1. **Delta encoding**: For a sequence [100, 102, 105, 110], we store [100, 2, 3, 5]
2. **Zigzag encoding**: Negative deltas are encoded to positive integers for efficient varint encoding
3. **Variable-length encoding**: Small numbers use fewer bytes (e.g., 127 uses 1 byte, 128 uses 2 bytes)
4. **LZ4 compression**: The final encoded bytes are compressed with LZ4 for additional space savings

The compressed format includes a small header (15-23 bytes) containing:

- Magic bytes ("CYDEC")
- Version number
- Codec type
- Data type identifier
- Original array length
- Scale factor (for floating-point types)

## Performance notes

- Compression speed: ~500-1000 MB/s on modern hardware
- Decompression speed: ~1000-2000 MB/s
- Memory usage: Approximately 2x the input size during compression
- Best compression ratios on sorted or time-series data

The library prioritizes speed over maximum compression. If you need better compression ratios and can accept slower speeds, consider using zstd or similar algorithms.

## Development status

This library is functional but still evolving. The API may change in future versions. Currently tested on:

- Linux x86_64
- macOS ARM64 and x86_64

Contributions, bug reports, and feature requests are welcome.

## License

Dual licensed under MIT OR Apache-2.0. Choose whichever license works best for your project.

## Acknowledgments

Built on top of excellent Rust crates:

- `integer-encoding` for variable-length integers
- `lz4_flex` for LZ4 compression
- `rayon` for parallel processing
- `anyhow` for error handling

The compression techniques used here are industry-standard approaches, not novel inventions.

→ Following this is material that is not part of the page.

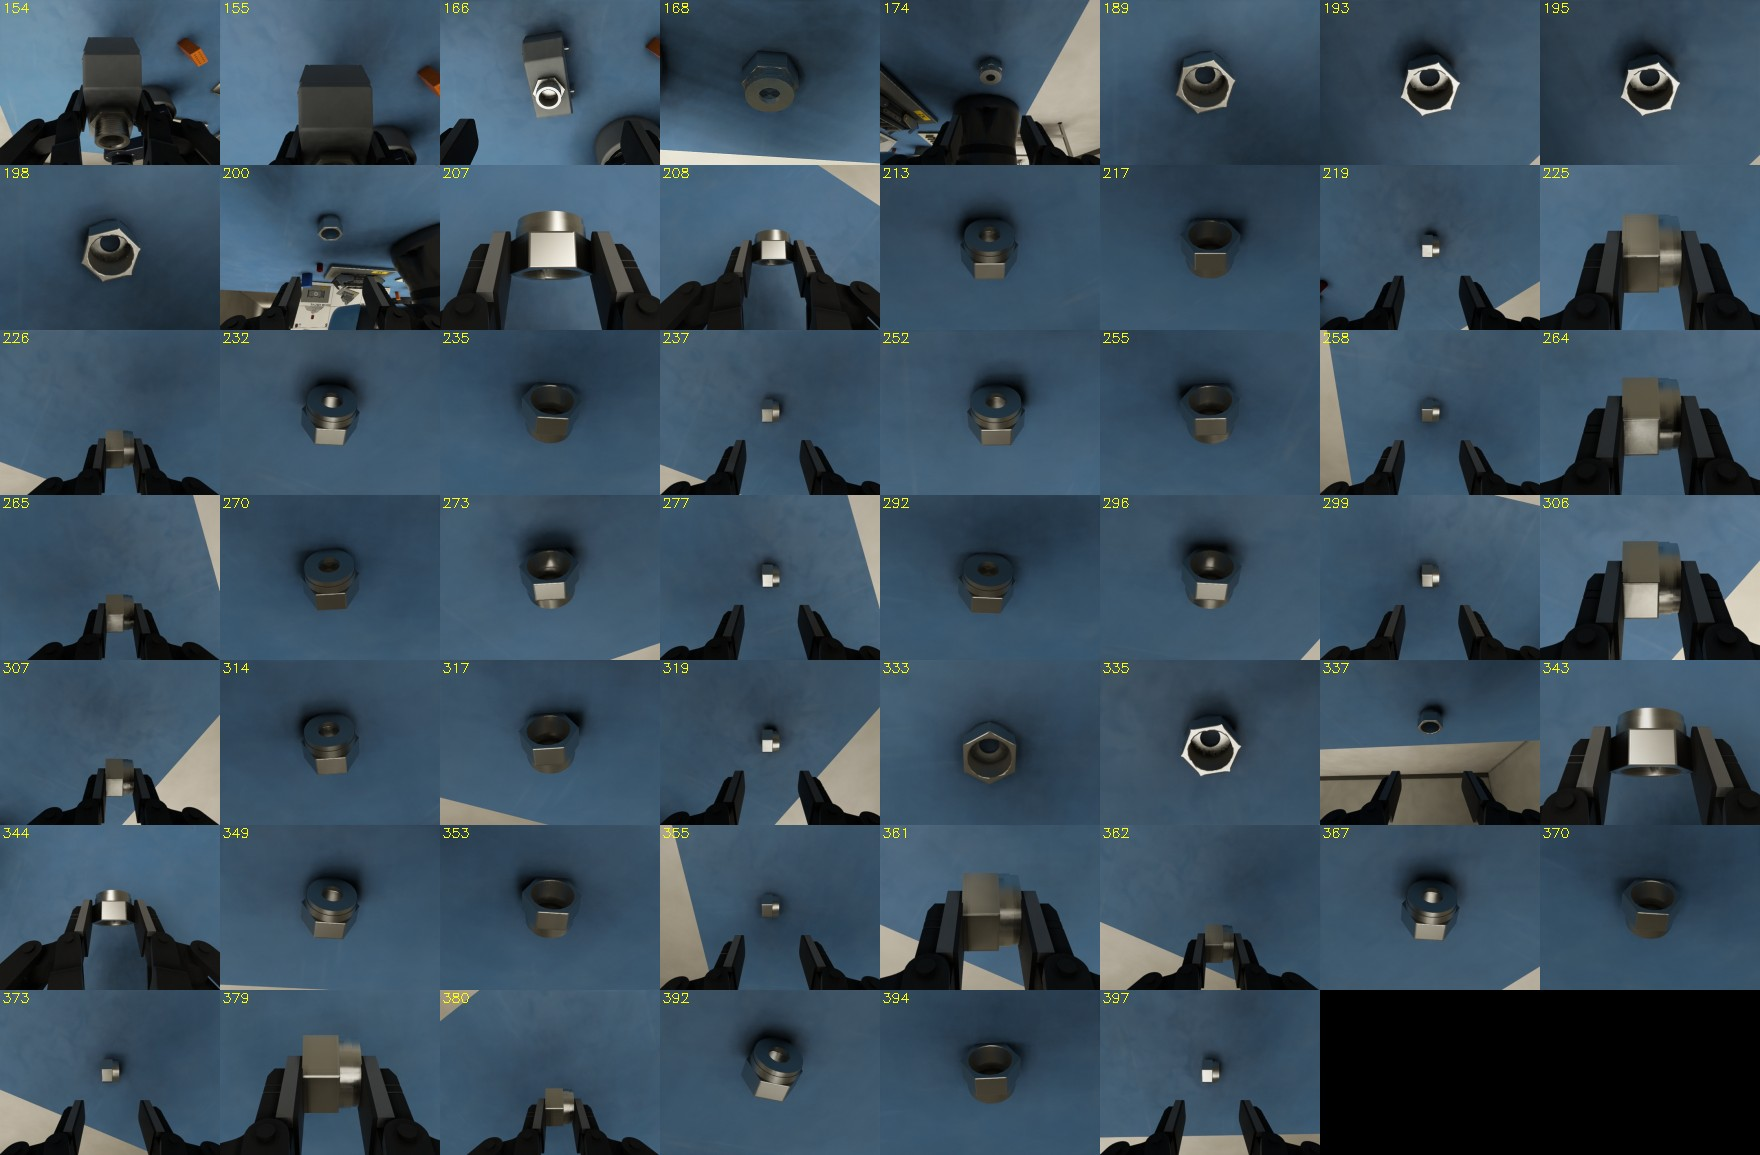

This library simply packages them in a convenient, Rust-native way for numeric data compression.

## Release Process

This project uses automated releases via [release-plz](https://release-plz.ieni.dev/).

### How it works

1. **Conventional Commits**: All commits must follow the [Conventional Commits](https://www.conventionalcommits.org/) format:
   - `feat:` - New features (triggers minor version bump)
   - `fix:` - Bug fixes (triggers patch version bump)
   - `docs:` - Documentation changes
   - `style:` - Code style changes
   - `refactor:` - Code refactoring
   - `perf:` - Performance improvements
   - `test:` - Test additions or updates
   - `build:` - Build system changes
   - `ci:` - CI/CD changes
   - `chore:` - Maintenance tasks

2. **Automatic Release PRs**: When changes are pushed to `main`, release-plz automatically:
   - Analyzes conventional commits since last release
   - Determines appropriate version bump (major/minor/patch)
   - Creates or updates a Release PR with:
     - Updated version in `Cargo.toml`
     - Generated CHANGELOG.md entries
     - All changes since last release

3. **Publishing**: When the Release PR is merged:
   - Creates a GitHub Release with tag (e.g., `v0.1.1`)
   - Publishes to crates.io automatically
   - Updates documentation

### Making a release

1. Write code and commit using conventional commit format
2. Push to `main` branch
3. Wait for release-plz to create/update the Release PR
4. Review the Release PR (check version bump and changelog)
5. Merge the Release PR
6. Automated workflow publishes to crates.io and GitHub Releases

### Git hooks

This project uses `cargo-husky` for Git hooks:

- **pre-commit**: Automatically formats code with `cargo fmt` and runs `cargo clippy`
- **commit-msg**: Validates conventional commit format

Install hooks by running any `cargo` command (they're installed automatically via `cargo-husky`).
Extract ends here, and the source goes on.